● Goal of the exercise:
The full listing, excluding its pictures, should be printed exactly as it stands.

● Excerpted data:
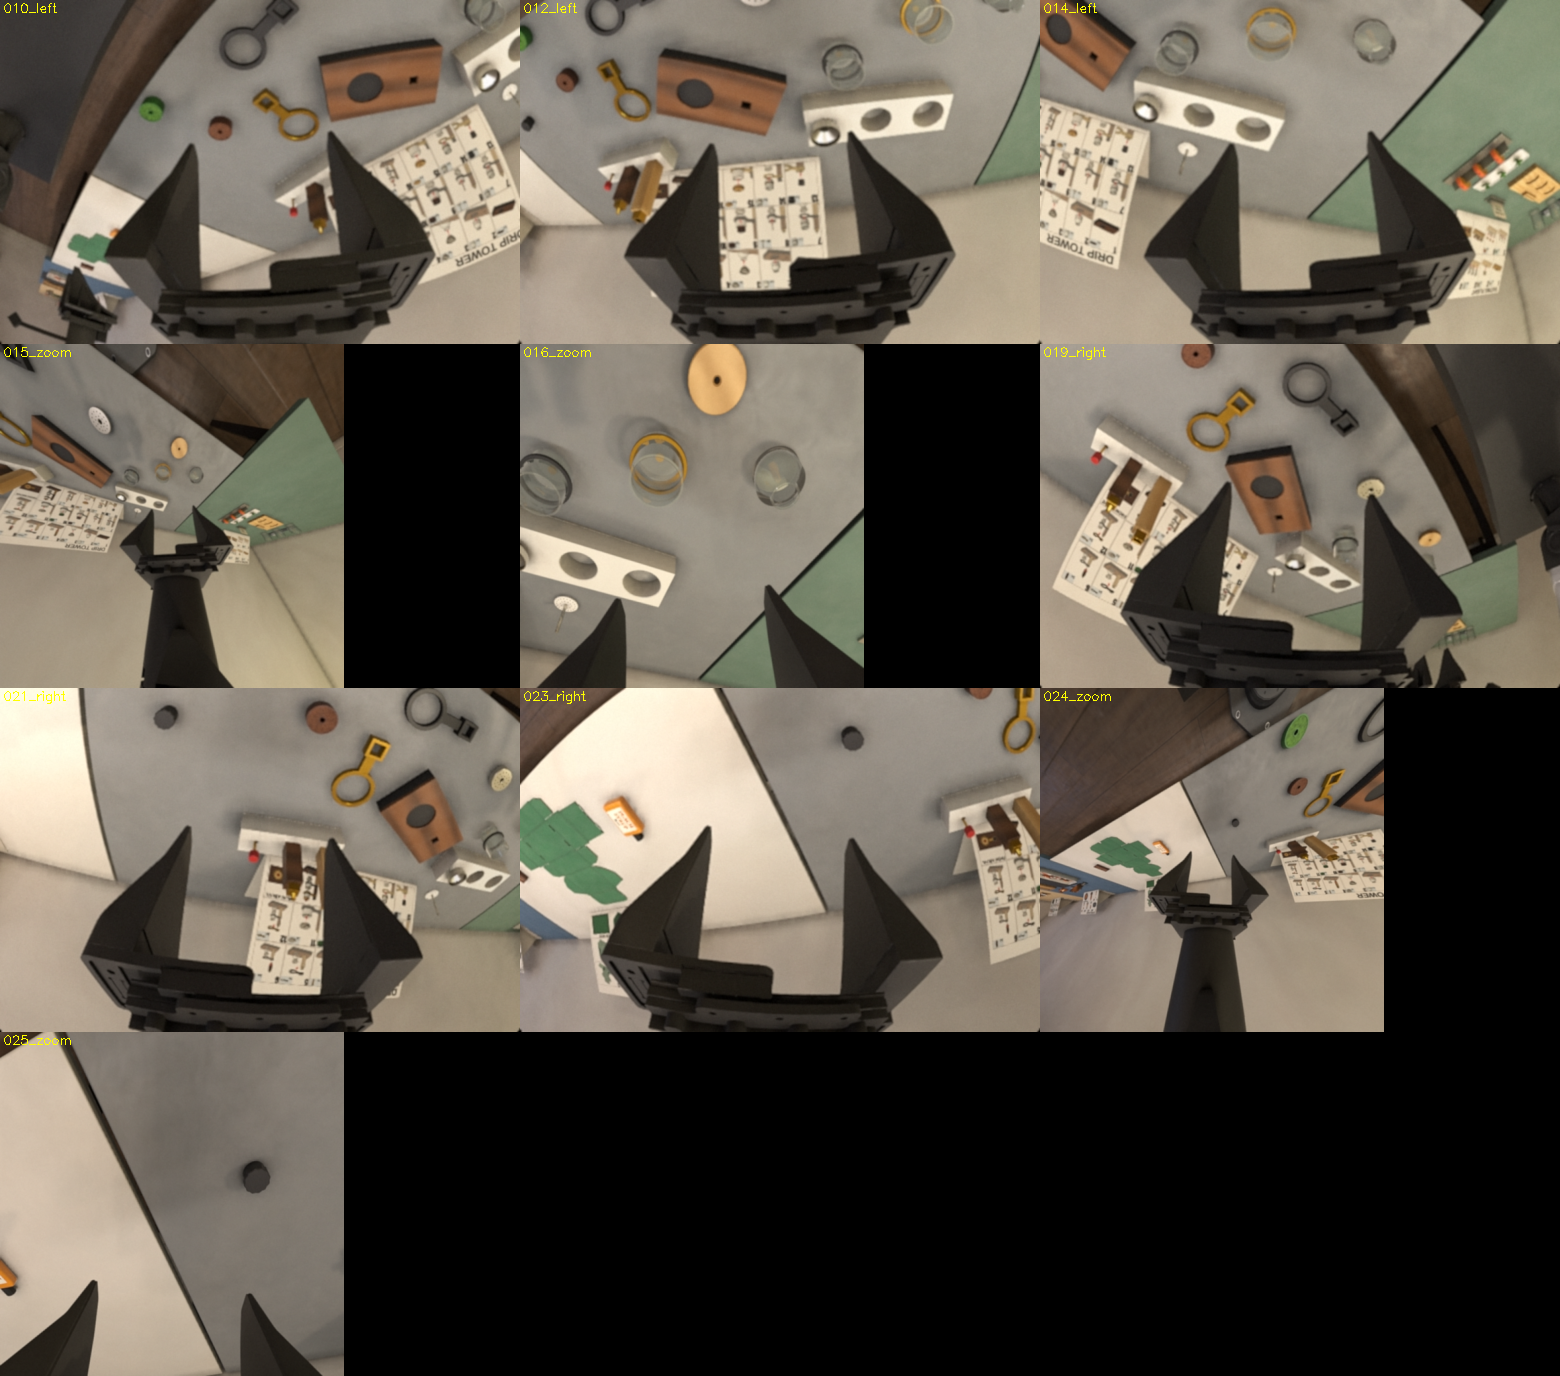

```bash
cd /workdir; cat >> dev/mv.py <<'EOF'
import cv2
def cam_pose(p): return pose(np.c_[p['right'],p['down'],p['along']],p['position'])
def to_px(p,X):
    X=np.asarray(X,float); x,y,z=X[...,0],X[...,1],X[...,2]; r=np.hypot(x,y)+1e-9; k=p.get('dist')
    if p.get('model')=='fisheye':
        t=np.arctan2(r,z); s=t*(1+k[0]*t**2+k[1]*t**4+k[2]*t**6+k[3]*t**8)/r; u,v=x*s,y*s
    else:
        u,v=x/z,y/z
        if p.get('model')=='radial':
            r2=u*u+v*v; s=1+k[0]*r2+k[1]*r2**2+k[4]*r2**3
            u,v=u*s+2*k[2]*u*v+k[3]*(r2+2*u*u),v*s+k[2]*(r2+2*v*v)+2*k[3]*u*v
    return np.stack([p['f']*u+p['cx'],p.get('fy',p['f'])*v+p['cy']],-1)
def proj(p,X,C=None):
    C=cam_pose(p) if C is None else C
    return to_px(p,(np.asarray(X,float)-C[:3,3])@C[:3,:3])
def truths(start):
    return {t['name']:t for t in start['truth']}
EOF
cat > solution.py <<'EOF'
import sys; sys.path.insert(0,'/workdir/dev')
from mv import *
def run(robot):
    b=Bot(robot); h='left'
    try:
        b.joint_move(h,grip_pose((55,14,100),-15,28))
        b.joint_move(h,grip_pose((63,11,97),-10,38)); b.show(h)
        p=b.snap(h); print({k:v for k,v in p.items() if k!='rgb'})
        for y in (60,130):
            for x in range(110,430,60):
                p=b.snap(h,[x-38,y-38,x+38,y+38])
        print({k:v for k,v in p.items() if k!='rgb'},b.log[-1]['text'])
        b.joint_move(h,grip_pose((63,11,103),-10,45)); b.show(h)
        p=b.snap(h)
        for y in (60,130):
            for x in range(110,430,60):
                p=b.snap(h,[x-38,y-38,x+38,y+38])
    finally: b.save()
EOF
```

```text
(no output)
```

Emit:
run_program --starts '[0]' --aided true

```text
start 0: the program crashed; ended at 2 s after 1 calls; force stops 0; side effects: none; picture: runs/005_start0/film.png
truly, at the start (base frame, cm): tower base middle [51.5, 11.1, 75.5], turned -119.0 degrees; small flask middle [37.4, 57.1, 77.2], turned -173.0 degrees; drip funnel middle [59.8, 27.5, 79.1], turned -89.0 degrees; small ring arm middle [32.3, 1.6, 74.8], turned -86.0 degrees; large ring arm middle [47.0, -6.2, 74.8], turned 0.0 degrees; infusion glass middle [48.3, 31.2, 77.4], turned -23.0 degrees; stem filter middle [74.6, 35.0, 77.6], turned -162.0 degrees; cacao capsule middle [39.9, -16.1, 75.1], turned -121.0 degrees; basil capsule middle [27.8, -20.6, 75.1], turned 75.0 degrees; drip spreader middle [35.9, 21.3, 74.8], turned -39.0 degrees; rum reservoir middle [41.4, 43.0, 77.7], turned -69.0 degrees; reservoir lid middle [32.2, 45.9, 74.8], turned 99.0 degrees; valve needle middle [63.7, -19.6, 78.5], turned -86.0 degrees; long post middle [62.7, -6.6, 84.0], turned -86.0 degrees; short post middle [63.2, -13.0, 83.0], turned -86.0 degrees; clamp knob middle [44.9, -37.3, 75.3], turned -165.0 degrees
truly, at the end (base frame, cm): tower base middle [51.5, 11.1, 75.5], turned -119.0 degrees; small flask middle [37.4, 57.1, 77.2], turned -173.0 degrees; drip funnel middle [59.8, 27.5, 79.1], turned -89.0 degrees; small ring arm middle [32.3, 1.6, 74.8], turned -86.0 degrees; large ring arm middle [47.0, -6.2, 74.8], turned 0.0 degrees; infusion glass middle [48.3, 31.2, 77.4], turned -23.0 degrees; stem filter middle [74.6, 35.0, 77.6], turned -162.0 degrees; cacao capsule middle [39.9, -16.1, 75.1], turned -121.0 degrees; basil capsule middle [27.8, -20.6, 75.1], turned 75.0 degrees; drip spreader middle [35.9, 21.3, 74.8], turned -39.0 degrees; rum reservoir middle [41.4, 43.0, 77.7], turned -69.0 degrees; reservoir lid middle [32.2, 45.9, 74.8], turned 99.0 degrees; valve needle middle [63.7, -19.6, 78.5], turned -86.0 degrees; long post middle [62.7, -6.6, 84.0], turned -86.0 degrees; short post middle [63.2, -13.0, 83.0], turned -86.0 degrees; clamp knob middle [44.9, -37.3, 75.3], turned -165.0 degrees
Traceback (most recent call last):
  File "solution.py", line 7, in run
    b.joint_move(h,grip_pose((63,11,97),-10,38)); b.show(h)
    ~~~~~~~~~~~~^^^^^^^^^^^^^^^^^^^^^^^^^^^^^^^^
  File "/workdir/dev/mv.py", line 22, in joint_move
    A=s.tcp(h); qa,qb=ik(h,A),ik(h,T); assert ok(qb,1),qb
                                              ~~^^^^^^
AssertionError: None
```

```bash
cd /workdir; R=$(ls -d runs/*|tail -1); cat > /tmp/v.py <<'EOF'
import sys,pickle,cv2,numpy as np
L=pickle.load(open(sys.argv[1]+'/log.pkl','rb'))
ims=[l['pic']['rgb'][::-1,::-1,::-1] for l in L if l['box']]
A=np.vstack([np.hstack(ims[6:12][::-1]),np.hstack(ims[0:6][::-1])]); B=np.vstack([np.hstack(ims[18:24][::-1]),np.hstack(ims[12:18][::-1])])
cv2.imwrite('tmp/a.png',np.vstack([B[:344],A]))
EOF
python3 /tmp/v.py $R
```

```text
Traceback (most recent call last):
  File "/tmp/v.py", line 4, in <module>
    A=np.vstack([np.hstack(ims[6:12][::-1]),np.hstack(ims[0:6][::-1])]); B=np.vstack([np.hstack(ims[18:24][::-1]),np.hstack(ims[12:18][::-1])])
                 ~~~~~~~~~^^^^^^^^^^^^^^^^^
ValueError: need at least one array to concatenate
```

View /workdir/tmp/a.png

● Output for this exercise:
```bash
cd /workdir; cat >> dev/mv.py <<'EOF'
import cv2
def cam_pose(p): return pose(np.c_[p['right'],p['down'],p['along']],p['position'])
def to_px(p,X):
    X=np.asarray(X,float); x,y,z=X[...,0],X[...,1],X[...,2]; r=np.hypot(x,y)+1e-9; k=p.get('dist')
    if p.get('model')=='fisheye':
        t=np.arctan2(r,z); s=t*(1+k[0]*t**2+k[1]*t**4+k[2]*t**6+k[3]*t**8)/r; u,v=x*s,y*s
    else:
        u,v=x/z,y/z
        if p.get('model')=='radial':
            r2=u*u+v*v; s=1+k[0]*r2+k[1]*r2**2+k[4]*r2**3
            u,v=u*s+2*k[2]*u*v+k[3]*(r2+2*u*u),v*s+k[2]*(r2+2*v*v)+2*k[3]*u*v
    return np.stack([p['f']*u+p['cx'],p.get('fy',p['f'])*v+p['cy']],-1)
def proj(p,X,C=None):
    C=cam_pose(p) if C is None else C
    return to_px(p,(np.asarray(X,float)-C[:3,3])@C[:3,:3])
def truths(start):
    return {t['name']:t for t in start['truth']}
EOF
cat > solution.py <<'EOF'
import sys; sys.path.insert(0,'/workdir/dev')
from mv import *
def run(robot):
    b=Bot(robot); h='left'
    try:
        b.joint_move(h,grip_pose((55,14,100),-15,28))
        b.joint_move(h,grip_pose((63,11,97),-10,38)); b.show(h)
        p=b.snap(h); print({k:v for k,v in p.items() if k!='rgb'})
        for y in (60,130):
            for x in range(110,430,60):
                p=b.snap(h,[x-38,y-38,x+38,y+38])
        print({k:v for k,v in p.items() if k!='rgb'},b.log[-1]['text'])
        b.joint_move(h,grip_pose((63,11,103),-10,45)); b.show(h)
        p=b.snap(h)
        for y in (60,130):
            for x in range(110,430,60):
                p=b.snap(h,[x-38,y-38,x+38,y+38])
    finally: b.save()
EOF
```

```text
(no output)
```

Emit:
run_program --starts '[0]' --aided true

```text
start 0: the program crashed; ended at 2 s after 1 calls; force stops 0; side effects: none; picture: runs/005_start0/film.png
truly, at the start (base frame, cm): tower base middle [51.5, 11.1, 75.5], turned -119.0 degrees; small flask middle [37.4, 57.1, 77.2], turned -173.0 degrees; drip funnel middle [59.8, 27.5, 79.1], turned -89.0 degrees; small ring arm middle [32.3, 1.6, 74.8], turned -86.0 degrees; large ring arm middle [47.0, -6.2, 74.8], turned 0.0 degrees; infusion glass middle [48.3, 31.2, 77.4], turned -23.0 degrees; stem filter middle [74.6, 35.0, 77.6], turned -162.0 degrees; cacao capsule middle [39.9, -16.1, 75.1], turned -121.0 degrees; basil capsule middle [27.8, -20.6, 75.1], turned 75.0 degrees; drip spreader middle [35.9, 21.3, 74.8], turned -39.0 degrees; rum reservoir middle [41.4, 43.0, 77.7], turned -69.0 degrees; reservoir lid middle [32.2, 45.9, 74.8], turned 99.0 degrees; valve needle middle [63.7, -19.6, 78.5], turned -86.0 degrees; long post middle [62.7, -6.6, 84.0], turned -86.0 degrees; short post middle [63.2, -13.0, 83.0], turned -86.0 degrees; clamp knob middle [44.9, -37.3, 75.3], turned -165.0 degrees
truly, at the end (base frame, cm): tower base middle [51.5, 11.1, 75.5], turned -119.0 degrees; small flask middle [37.4, 57.1, 77.2], turned -173.0 degrees; drip funnel middle [59.8, 27.5, 79.1], turned -89.0 degrees; small ring arm middle [32.3, 1.6, 74.8], turned -86.0 degrees; large ring arm middle [47.0, -6.2, 74.8], turned 0.0 degrees; infusion glass middle [48.3, 31.2, 77.4], turned -23.0 degrees; stem filter middle [74.6, 35.0, 77.6], turned -162.0 degrees; cacao capsule middle [39.9, -16.1, 75.1], turned -121.0 degrees; basil capsule middle [27.8, -20.6, 75.1], turned 75.0 degrees; drip spreader middle [35.9, 21.3, 74.8], turned -39.0 degrees; rum reservoir middle [41.4, 43.0, 77.7], turned -69.0 degrees; reservoir lid middle [32.2, 45.9, 74.8], turned 99.0 degrees; valve needle middle [63.7, -19.6, 78.5], turned -86.0 degrees; long post middle [62.7, -6.6, 84.0], turned -86.0 degrees; short post middle [63.2, -13.0, 83.0], turned -86.0 degrees; clamp knob middle [44.9, -37.3, 75.3], turned -165.0 degrees
Traceback (most recent call last):
  File "solution.py", line 7, in run
    b.joint_move(h,grip_pose((63,11,97),-10,38)); b.show(h)
    ~~~~~~~~~~~~^^^^^^^^^^^^^^^^^^^^^^^^^^^^^^^^
  File "/workdir/dev/mv.py", line 22, in joint_move
    A=s.tcp(h); qa,qb=ik(h,A),ik(h,T); assert ok(qb,1),qb
                                              ~~^^^^^^
AssertionError: None
```

```bash
cd /workdir; R=$(ls -d runs/*|tail -1); cat > /tmp/v.py <<'EOF'
import sys,pickle,cv2,numpy as np
L=pickle.load(open(sys.argv[1]+'/log.pkl','rb'))
ims=[l['pic']['rgb'][::-1,::-1,::-1] for l in L if l['box']]
A=np.vstack([np.hstack(ims[6:12][::-1]),np.hstack(ims[0:6][::-1])]); B=np.vstack([np.hstack(ims[18:24][::-1]),np.hstack(ims[12:18][::-1])])
cv2.imwrite('tmp/a.png',np.vstack([B[:344],A]))
EOF
python3 /tmp/v.py $R
```

```text
Traceback (most recent call last):
  File "/tmp/v.py", line 4, in <module>
    A=np.vstack([np.hstack(ims[6:12][::-1]),np.hstack(ims[0:6][::-1])]); B=np.vstack([np.hstack(ims[18:24][::-1]),np.hstack(ims[12:18][::-1])])
                 ~~~~~~~~~^^^^^^^^^^^^^^^^^
ValueError: need at least one array to concatenate
```

View /workdir/tmp/a.png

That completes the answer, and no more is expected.